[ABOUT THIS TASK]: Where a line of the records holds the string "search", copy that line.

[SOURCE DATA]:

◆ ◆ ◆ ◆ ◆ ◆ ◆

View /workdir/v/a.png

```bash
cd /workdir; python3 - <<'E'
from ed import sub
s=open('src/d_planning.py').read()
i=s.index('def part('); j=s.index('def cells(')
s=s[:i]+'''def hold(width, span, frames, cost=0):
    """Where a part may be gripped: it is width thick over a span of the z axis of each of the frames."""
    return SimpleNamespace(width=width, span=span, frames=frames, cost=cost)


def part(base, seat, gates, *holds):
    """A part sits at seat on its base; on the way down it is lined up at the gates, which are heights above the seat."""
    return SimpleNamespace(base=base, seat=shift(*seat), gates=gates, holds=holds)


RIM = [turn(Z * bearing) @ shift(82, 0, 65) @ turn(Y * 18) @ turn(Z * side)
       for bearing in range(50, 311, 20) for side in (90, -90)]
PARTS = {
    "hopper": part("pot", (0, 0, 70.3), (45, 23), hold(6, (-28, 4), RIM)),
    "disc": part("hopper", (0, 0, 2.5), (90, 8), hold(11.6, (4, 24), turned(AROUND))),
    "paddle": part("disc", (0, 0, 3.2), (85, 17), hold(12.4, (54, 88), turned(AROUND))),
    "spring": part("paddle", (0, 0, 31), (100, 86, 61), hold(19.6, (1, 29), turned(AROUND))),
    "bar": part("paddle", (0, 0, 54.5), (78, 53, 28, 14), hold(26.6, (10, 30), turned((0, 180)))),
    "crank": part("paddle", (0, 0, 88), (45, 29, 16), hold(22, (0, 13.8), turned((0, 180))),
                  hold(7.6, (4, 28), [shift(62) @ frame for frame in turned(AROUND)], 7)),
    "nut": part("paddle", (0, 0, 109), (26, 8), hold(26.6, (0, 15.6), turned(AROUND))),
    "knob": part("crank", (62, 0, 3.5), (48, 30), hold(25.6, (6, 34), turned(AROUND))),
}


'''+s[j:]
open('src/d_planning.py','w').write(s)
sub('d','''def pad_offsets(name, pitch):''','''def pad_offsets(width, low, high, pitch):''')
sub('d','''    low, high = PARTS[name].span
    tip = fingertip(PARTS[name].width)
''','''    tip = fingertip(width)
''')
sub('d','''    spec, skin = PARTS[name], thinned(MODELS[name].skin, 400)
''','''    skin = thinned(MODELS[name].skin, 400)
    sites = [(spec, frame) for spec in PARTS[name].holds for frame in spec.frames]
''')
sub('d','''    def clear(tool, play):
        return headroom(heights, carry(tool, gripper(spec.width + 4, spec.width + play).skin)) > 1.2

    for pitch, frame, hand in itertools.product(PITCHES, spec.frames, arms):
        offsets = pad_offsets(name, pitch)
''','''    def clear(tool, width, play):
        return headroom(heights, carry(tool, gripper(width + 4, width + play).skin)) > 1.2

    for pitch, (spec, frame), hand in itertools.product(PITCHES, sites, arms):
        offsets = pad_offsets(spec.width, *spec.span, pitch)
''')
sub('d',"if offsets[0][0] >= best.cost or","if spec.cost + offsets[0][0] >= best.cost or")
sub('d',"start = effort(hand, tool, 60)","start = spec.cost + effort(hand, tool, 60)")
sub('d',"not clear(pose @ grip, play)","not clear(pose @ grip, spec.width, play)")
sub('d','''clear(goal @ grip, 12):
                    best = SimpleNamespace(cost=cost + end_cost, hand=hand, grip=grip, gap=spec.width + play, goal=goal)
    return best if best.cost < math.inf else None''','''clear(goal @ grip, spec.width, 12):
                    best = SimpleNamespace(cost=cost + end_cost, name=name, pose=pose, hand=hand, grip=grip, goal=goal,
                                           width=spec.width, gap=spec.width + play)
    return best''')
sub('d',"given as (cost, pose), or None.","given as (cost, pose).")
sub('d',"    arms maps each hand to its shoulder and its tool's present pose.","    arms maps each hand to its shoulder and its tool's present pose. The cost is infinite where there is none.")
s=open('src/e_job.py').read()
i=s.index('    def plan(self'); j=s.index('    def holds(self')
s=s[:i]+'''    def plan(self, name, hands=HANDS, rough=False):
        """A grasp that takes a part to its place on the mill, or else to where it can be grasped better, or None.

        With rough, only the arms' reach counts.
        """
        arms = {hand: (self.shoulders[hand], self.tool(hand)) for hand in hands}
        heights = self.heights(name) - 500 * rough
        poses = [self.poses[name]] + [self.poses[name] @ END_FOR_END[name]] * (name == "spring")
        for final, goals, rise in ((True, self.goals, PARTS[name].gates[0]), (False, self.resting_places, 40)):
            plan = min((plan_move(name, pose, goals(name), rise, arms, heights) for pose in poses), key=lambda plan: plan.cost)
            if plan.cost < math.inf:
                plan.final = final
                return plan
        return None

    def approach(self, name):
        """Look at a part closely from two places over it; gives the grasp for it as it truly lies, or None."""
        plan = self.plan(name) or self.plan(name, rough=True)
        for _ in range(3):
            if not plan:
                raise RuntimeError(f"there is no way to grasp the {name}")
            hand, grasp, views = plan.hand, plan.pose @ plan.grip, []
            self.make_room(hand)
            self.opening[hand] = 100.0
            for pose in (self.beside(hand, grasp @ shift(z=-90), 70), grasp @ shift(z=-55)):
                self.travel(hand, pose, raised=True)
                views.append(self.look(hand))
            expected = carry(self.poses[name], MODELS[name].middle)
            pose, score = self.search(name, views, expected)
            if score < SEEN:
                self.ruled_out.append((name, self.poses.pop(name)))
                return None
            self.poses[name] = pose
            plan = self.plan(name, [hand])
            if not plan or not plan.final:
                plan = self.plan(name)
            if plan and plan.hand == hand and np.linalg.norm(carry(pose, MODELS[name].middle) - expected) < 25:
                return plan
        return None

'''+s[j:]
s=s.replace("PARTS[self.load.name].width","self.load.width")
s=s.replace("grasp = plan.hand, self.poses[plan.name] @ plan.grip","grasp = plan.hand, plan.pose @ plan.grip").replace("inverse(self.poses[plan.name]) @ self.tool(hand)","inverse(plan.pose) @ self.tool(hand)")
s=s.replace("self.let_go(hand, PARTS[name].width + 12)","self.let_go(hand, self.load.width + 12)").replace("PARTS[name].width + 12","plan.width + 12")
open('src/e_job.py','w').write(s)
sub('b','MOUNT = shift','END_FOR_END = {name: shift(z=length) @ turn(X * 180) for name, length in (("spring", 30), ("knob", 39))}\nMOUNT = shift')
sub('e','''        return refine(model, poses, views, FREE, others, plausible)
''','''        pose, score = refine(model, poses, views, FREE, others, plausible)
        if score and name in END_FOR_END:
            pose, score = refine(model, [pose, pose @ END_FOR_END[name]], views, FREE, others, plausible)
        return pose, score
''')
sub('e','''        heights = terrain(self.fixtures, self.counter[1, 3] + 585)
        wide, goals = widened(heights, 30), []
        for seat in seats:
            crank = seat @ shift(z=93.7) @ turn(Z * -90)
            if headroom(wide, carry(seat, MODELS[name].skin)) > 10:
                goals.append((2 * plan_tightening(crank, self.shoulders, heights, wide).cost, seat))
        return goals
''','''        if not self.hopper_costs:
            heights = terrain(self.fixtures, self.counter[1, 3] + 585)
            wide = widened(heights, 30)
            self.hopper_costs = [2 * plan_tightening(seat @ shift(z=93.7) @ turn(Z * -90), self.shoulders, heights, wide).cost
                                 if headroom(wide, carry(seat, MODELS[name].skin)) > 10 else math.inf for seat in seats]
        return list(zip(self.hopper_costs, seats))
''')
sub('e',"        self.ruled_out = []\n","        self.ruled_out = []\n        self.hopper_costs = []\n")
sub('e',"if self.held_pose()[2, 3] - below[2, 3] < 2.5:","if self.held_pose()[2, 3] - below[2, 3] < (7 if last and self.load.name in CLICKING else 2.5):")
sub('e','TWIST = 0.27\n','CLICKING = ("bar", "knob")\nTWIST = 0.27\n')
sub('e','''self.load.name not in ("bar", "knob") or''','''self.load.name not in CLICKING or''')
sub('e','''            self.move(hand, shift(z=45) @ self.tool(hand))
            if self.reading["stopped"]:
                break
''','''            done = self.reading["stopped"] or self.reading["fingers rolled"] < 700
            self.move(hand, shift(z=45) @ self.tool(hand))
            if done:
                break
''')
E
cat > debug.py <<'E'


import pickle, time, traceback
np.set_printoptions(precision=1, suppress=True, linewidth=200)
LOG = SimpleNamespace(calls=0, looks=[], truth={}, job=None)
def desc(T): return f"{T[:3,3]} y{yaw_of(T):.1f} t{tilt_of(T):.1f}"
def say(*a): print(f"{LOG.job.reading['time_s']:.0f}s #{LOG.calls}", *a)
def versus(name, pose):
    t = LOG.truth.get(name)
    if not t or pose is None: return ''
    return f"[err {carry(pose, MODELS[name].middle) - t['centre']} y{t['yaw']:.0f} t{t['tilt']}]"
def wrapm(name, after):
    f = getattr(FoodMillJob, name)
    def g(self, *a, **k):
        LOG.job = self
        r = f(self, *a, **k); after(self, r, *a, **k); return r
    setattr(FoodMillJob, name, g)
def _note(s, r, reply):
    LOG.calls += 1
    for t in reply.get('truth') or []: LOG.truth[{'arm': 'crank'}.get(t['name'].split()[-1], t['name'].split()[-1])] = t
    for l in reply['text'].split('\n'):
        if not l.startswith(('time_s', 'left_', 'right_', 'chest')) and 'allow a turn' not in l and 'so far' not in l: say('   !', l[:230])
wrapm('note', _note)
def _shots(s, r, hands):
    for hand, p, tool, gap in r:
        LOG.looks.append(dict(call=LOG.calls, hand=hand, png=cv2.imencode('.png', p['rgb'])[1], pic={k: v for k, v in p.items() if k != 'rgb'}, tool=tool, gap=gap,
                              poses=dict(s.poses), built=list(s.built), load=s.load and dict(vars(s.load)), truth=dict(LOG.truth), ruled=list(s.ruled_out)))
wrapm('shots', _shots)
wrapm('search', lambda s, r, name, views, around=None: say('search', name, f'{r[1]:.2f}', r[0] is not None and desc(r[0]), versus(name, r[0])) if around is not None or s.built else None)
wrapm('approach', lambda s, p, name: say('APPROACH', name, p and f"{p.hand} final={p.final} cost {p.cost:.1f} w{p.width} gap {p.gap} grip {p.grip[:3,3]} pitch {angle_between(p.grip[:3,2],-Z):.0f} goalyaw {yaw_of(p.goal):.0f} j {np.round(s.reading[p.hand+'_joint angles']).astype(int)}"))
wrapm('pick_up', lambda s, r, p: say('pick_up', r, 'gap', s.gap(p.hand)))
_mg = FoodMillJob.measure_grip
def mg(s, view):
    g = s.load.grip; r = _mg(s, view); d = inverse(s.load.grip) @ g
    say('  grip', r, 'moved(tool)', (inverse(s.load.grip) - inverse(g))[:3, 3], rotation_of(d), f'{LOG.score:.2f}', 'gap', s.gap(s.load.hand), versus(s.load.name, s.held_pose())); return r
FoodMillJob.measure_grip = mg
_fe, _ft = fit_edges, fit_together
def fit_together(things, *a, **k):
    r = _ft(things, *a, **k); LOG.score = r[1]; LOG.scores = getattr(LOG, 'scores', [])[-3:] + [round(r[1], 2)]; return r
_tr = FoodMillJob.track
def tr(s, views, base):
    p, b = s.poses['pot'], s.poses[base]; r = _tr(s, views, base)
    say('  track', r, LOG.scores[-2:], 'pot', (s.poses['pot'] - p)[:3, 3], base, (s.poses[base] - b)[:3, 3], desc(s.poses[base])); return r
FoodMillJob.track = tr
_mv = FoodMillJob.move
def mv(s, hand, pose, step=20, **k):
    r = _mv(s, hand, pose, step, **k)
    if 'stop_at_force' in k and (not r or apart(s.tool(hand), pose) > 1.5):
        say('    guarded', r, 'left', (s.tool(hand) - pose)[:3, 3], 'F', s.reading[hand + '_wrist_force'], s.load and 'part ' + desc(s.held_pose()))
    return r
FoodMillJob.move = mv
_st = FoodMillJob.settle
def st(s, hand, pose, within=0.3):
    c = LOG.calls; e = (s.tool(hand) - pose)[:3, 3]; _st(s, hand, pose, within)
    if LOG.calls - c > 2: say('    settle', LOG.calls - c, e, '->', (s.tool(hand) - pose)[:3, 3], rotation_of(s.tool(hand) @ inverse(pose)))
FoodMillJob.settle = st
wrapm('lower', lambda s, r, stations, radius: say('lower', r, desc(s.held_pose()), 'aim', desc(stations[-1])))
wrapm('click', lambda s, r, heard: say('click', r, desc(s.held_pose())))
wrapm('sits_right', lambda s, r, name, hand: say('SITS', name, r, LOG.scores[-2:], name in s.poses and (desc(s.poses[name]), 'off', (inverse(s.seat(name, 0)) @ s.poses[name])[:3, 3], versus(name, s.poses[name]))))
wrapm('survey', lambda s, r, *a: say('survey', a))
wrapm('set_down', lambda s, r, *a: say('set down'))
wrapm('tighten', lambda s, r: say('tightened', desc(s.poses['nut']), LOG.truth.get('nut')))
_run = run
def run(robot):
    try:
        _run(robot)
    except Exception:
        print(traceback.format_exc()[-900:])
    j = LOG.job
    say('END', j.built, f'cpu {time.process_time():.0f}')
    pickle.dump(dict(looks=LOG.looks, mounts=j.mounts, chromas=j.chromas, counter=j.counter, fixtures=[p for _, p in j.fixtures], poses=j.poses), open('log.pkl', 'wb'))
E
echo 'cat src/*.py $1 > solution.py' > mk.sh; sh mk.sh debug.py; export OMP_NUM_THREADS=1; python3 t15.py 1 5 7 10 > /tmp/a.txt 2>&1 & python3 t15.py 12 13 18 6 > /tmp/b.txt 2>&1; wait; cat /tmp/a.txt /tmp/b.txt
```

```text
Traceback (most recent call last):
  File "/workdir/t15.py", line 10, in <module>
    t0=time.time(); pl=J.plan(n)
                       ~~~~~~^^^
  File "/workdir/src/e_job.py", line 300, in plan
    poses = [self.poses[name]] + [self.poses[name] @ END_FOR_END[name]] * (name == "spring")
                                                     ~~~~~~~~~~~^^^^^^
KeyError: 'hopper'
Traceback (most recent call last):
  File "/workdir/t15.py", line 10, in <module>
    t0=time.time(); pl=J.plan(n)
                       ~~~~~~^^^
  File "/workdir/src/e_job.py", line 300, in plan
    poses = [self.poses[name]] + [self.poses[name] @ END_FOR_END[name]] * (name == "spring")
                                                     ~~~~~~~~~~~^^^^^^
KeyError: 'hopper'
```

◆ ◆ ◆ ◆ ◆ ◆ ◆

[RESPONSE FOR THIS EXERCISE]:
            pose, score = self.search(name, views, expected)
wrapm('search', lambda s, r, name, views, around=None: say('search', name, f'{r[1]:.2f}', r[0] is not None and desc(r[0]), versus(name, r[0])) if around is not None or s.built else None)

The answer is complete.